The monkey took the last draw from his cigarette and tossed it. That last puff didn't quite give him what he was looking for, but shit, what can you do?

"So, you fell twenty stories, tied to a chair," the shortest otter asked, twitching his whiskers, "and then you wake up here sitting at this table?"

"You got it," the primate nodded, firing up another full-flavored nicotine dispensing unit.

"Well," the tallest otter chimed in, "the four of us? We all got shot, then mummied up in plastic wrap, and shoved into the boots of four nasty as fuck automobiles. Finally, said cars were driven into the canal. But go right on ahead bitching like a little baby."

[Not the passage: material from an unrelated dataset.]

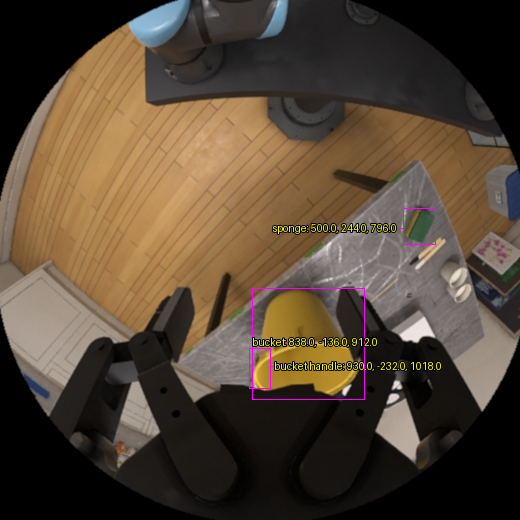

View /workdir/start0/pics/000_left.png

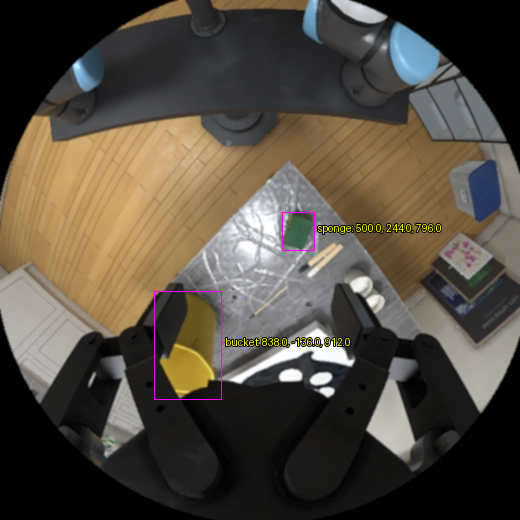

The golden-furred tiger finally held up his hefty paw. He took his time in standing up from his fancy leather chair. When he was fully upright, he looked to be around seven feet tall.

"Now that you've all revealed how you've gotten here," the tiger clasped his palms together. "We can start to address the matter of why you are here."

The tiger looked across the table. The four otters and the monkey were all gathered around a thick, oak and (more than likely) expensive-as-fuck table. On said table were five scotch glasses full of cold water, an ashtray, and a lone white carnation in a clear glass vase. Everything else in the office was dark. Black, brown, slate, gray... The tiger thought the flower would be a nice touch, but his guests could all but stare at him as his bright fur was accentuated by the overhead fluorescent light.

"N-none of us rightly know why we're here," one of the otters squeaked. "...Sir."

"Lucky day!" the feline grinned and breathed out in his low and rumbling voice. "I know exactly why you are all here. And I would just love telling you, but I do have some things that need doing and I..."

"Listen!" the tallest otter pounded his clenched paws on the meeting table, standing up and exclaiming. "Are you trying to muscle us around? Trying to get us to do your dirty work in exchange for information? What's to stop us from just leaving..."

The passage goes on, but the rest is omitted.